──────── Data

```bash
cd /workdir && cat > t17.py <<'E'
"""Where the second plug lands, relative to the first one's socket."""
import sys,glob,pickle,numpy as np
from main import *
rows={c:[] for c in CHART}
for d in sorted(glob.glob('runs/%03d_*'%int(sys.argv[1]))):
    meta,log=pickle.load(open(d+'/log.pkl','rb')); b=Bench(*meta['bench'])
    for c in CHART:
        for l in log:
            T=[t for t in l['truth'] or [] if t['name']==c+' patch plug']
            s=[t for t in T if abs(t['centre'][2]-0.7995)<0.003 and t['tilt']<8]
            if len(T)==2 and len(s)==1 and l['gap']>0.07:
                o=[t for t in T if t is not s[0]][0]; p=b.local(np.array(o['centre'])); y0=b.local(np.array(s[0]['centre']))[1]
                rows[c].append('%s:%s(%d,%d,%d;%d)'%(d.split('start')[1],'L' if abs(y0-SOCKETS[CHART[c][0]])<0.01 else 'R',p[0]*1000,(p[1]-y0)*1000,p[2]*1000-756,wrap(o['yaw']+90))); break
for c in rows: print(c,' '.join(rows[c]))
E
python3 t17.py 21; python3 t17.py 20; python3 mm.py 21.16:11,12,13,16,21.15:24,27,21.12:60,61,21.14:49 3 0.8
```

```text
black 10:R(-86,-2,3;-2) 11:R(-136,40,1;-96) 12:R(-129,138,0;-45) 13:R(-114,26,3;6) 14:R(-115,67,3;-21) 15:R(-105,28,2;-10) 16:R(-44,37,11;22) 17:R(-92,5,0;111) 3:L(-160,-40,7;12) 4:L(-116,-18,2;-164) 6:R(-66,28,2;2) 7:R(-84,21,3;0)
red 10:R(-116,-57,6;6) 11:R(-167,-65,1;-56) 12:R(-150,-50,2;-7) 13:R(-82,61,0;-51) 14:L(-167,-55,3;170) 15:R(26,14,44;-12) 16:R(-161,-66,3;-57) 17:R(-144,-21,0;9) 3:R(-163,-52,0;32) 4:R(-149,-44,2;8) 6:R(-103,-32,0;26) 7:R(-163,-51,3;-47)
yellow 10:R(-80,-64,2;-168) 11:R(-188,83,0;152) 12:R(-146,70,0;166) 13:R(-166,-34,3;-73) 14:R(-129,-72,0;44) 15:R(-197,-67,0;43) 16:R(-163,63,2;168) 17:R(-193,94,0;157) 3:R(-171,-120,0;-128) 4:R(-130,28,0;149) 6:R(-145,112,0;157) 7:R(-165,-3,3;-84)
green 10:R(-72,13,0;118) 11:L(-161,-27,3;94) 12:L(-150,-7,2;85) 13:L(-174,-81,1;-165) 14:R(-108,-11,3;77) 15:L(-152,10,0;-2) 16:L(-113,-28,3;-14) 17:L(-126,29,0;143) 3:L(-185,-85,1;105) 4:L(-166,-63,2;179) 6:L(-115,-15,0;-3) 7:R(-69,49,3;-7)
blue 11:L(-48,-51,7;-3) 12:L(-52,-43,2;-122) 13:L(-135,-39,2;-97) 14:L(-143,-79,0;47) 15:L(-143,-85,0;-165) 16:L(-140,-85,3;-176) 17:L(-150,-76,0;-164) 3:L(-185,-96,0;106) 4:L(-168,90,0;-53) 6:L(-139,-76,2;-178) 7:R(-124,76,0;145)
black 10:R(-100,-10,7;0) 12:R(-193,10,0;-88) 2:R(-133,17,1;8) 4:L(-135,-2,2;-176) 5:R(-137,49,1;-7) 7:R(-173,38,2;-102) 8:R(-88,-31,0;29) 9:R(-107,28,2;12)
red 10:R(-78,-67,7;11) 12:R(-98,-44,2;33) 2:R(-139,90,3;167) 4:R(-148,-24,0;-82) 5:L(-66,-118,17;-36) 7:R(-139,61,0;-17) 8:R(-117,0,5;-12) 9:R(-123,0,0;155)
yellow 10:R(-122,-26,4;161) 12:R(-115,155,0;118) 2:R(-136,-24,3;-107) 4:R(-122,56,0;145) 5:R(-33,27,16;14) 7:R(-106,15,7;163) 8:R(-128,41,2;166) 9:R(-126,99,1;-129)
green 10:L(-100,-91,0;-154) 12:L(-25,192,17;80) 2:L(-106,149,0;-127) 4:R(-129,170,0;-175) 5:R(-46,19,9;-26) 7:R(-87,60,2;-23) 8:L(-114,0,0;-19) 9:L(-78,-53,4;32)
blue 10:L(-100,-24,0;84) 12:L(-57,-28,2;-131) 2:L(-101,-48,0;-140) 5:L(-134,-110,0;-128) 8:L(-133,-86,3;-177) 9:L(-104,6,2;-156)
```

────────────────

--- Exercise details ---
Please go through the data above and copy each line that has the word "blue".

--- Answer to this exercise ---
blue 11:L(-48,-51,7;-3) 12:L(-52,-43,2;-122) 13:L(-135,-39,2;-97) 14:L(-143,-79,0;47) 15:L(-143,-85,0;-165) 16:L(-140,-85,3;-176) 17:L(-150,-76,0;-164) 3:L(-185,-96,0;106) 4:L(-168,90,0;-53) 6:L(-139,-76,2;-178) 7:R(-124,76,0;145)
blue 10:L(-100,-24,0;84) 12:L(-57,-28,2;-131) 2:L(-101,-48,0;-140) 5:L(-134,-110,0;-128) 8:L(-133,-86,3;-177) 9:L(-104,6,2;-156)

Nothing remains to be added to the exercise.